In July we celebrated again when Ipasa’s Pfizer and its vaccine development partner, BioNTech, partnered with Cape Town-based SA biopharmaceutical company Biovac to manufacture vaccines that will be distributed within the AU. This is the equivalent of a second gold medal for Biovac, which already signed up with Pfizer in 2019 to manufacture its antipneumonia vaccine Prevenar 13 for the local market.

For SA companies to be identified as partners in the high-stakes vaccine supply race is a mark of their quality production at the highest level and augurs well for them to again be identified as partners for technology transfer in the future.

Around the world there are shortages of raw materials for vaccines, manufacturing supplies — from cell-culture media to filters, vials and stoppers — and skilled staff such as laboratory technicians, maintenance crews, quality controllers and trainers. All of these and more are in huge demand for vaccine production.

The World Bank has calculated that 11-billion vaccines are needed globally for every adult to be vaccinated by the end of the year. Our overarching trade association, the International Federation of Pharmaceutical Manufacturers & Associates (IFPMA), estimates that vaccine deliveries will increase by three to six times of current levels in the last quarter of this year.

Governments and health departments that will be receiving vaccines need to make sure their supply and distribution systems are up to the task. Trade barriers may need easing to receive vaccine ingredients without delay. Supply chains — and particularly cold chains — need to function smoothly and speedily so that patients are vaccinated well before the vaccine’s shelf life expires.
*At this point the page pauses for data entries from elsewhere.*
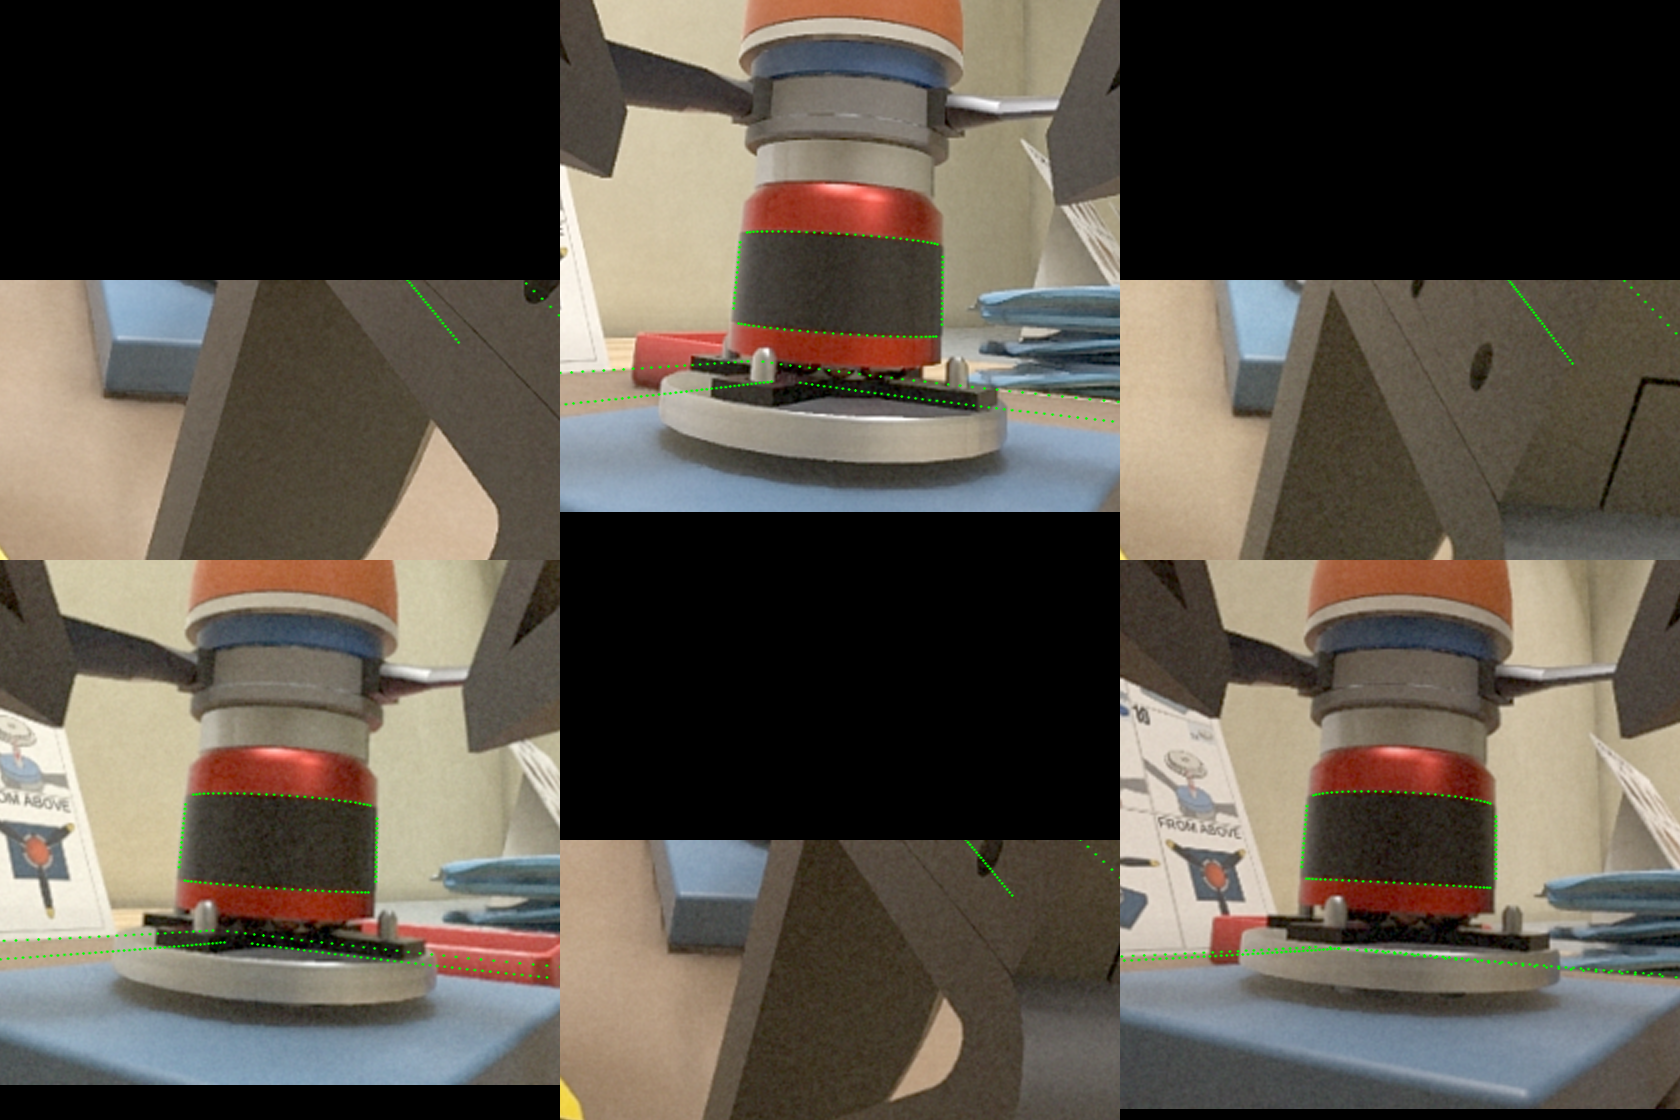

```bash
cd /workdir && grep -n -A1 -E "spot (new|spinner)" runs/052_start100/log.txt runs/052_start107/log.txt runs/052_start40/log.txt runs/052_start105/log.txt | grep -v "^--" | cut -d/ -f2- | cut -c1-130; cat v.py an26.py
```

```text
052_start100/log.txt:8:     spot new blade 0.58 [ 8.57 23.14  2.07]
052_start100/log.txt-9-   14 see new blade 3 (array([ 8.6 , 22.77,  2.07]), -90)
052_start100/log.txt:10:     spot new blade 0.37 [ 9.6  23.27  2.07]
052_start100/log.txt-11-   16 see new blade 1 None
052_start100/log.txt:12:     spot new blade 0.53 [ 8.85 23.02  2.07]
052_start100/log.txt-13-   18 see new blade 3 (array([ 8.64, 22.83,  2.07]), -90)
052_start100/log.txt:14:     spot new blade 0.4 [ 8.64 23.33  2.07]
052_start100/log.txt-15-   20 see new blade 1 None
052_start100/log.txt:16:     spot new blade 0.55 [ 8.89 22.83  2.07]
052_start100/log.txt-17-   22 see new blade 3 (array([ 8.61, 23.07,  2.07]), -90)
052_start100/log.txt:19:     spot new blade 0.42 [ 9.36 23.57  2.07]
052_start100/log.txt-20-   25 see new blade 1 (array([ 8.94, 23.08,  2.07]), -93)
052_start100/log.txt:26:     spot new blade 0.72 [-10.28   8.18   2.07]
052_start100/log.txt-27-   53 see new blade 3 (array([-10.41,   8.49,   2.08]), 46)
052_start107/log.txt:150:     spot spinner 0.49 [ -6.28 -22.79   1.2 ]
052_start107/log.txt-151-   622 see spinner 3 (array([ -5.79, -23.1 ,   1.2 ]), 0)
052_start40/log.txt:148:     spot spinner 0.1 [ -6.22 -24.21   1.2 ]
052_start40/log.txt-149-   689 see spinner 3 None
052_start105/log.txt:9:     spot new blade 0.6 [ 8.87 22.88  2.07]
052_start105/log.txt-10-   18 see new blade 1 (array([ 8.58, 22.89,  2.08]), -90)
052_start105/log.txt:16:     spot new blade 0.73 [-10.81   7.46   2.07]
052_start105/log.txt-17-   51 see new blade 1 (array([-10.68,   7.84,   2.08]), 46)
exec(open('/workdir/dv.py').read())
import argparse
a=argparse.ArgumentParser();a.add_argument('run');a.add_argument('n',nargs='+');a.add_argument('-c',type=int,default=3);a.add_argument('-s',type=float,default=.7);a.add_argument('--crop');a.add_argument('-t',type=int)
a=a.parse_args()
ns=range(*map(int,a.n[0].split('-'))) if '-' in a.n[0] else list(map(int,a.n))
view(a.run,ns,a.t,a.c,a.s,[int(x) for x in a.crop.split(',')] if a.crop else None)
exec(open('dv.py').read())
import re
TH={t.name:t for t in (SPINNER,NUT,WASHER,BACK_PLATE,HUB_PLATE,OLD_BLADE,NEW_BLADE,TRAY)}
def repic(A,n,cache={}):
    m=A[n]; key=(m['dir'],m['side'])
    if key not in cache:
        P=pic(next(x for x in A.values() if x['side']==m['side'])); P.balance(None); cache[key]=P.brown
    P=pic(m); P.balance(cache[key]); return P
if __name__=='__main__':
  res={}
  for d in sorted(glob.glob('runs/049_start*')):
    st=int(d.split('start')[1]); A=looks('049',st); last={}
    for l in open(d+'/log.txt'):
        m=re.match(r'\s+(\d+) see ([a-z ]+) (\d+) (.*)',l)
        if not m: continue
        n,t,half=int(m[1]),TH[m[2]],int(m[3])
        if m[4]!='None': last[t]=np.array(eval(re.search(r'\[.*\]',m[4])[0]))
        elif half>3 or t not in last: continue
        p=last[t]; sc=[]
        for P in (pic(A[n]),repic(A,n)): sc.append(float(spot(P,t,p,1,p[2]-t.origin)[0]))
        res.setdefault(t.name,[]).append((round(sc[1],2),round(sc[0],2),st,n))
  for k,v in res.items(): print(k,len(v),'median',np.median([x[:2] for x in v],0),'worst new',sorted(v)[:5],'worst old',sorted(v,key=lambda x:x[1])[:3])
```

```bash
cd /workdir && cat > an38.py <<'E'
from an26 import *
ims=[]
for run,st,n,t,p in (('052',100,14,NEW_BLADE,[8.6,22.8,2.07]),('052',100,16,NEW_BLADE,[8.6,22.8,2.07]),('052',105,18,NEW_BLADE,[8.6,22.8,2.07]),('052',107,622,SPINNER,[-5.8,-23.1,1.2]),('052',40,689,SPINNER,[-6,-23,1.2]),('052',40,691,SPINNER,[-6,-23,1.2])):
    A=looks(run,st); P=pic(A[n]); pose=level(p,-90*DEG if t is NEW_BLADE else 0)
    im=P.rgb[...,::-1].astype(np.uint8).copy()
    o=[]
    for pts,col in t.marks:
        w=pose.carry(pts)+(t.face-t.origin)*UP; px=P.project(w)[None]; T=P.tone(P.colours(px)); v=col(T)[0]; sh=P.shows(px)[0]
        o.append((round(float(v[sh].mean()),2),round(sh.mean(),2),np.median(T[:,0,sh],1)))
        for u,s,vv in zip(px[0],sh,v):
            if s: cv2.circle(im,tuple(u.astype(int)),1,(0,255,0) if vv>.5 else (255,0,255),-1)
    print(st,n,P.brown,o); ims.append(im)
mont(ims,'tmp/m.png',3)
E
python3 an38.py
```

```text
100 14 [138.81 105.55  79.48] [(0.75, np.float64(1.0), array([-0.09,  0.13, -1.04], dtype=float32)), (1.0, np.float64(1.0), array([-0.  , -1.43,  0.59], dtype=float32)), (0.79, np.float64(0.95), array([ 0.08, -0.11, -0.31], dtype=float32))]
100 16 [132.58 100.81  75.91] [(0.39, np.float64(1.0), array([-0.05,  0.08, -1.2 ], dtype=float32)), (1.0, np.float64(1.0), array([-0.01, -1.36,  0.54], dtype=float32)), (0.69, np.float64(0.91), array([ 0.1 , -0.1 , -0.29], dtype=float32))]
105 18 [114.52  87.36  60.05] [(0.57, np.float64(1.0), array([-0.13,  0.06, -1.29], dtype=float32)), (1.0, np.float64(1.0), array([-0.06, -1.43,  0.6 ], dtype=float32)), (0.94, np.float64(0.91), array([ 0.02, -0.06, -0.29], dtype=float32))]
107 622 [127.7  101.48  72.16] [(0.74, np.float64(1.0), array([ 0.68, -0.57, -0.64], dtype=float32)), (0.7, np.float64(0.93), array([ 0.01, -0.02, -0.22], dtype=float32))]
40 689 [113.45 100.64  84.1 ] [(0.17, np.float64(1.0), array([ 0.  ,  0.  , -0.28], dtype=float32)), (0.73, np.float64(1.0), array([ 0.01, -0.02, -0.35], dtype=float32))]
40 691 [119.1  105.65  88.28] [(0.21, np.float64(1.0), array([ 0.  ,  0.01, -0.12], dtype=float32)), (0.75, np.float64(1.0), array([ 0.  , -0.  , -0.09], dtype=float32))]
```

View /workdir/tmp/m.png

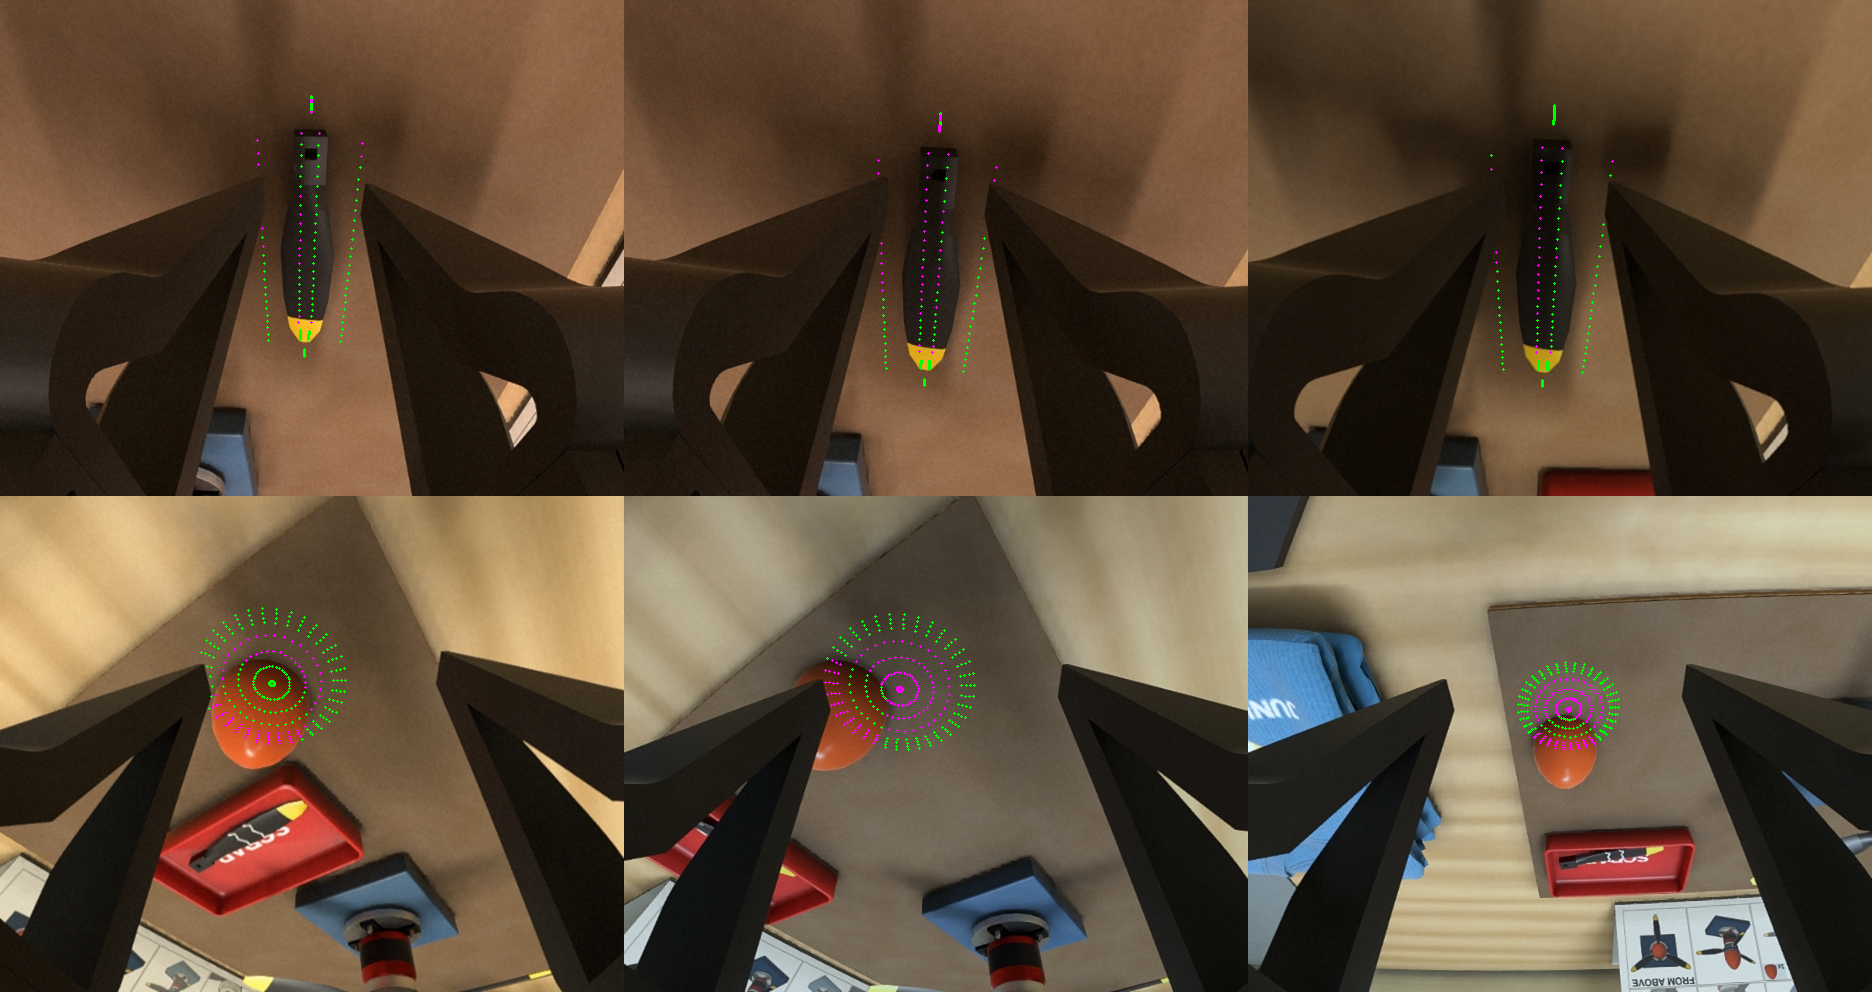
On a continent where some countries are already struggling to meet the UN sustainable development goals, it is vital not to lose more time in rolling out vaccines, to the people of Southern Africa and Africa as a whole. We believe this is about more than caring, sharing and showing ubuntu. The blunt fact is that nobody is truly safe from Covid-19 until the majority is vaccinated.

Over the past month the IFPMA has rolled out its “Five Steps to Advance Covid-19 Vaccine Equity”:

  • Step up dose sharing. This is a critical urgent step towards vaccine equity: it needs support to be successful;
  • Continue to optimise production. Maximise Covid-19 vaccine output without compromising safety and quality, including through additional collaborations with partners that can produce significant quantities;
  • Call out trade barriers so that they can be eliminated;
  • Support country readiness. Partner with governments on Covid-19 vaccine deployment, particularly in low- and lower-middle income countries, to ensure they are ready and able to deploy available doses within their shelf life; and
  • Drive further innovation. The evolution of the Covid-19 virus is a stark reminder that research and innovation must continue.

There are more than 300 pharmaceutical partnerships globally aimed at rapidly scaling up vaccine manufacture to achieve greater vaccine equity, according to the IFPMA. As with the SA examples, these partnerships are based on voluntary licensing agreements that allow for technology transfers.

Companies selected to partner in vaccine manufacture will benefit from the vaccine innovator transferring know-how, necessary technology and sometimes direct investment so the local partner can optimise output of quality vaccine.

Ultimately, the legacy of skills development for both technical and management staff will benefit the company’s future undertakings, our country and our continent. Hopefully, such collaborations will be templates for many more pharmaceutical partnerships that will also help ensure we are better prepared for the next pandemic.

• Pharasi is CEO of the Innovative Pharmaceutical Association of SA.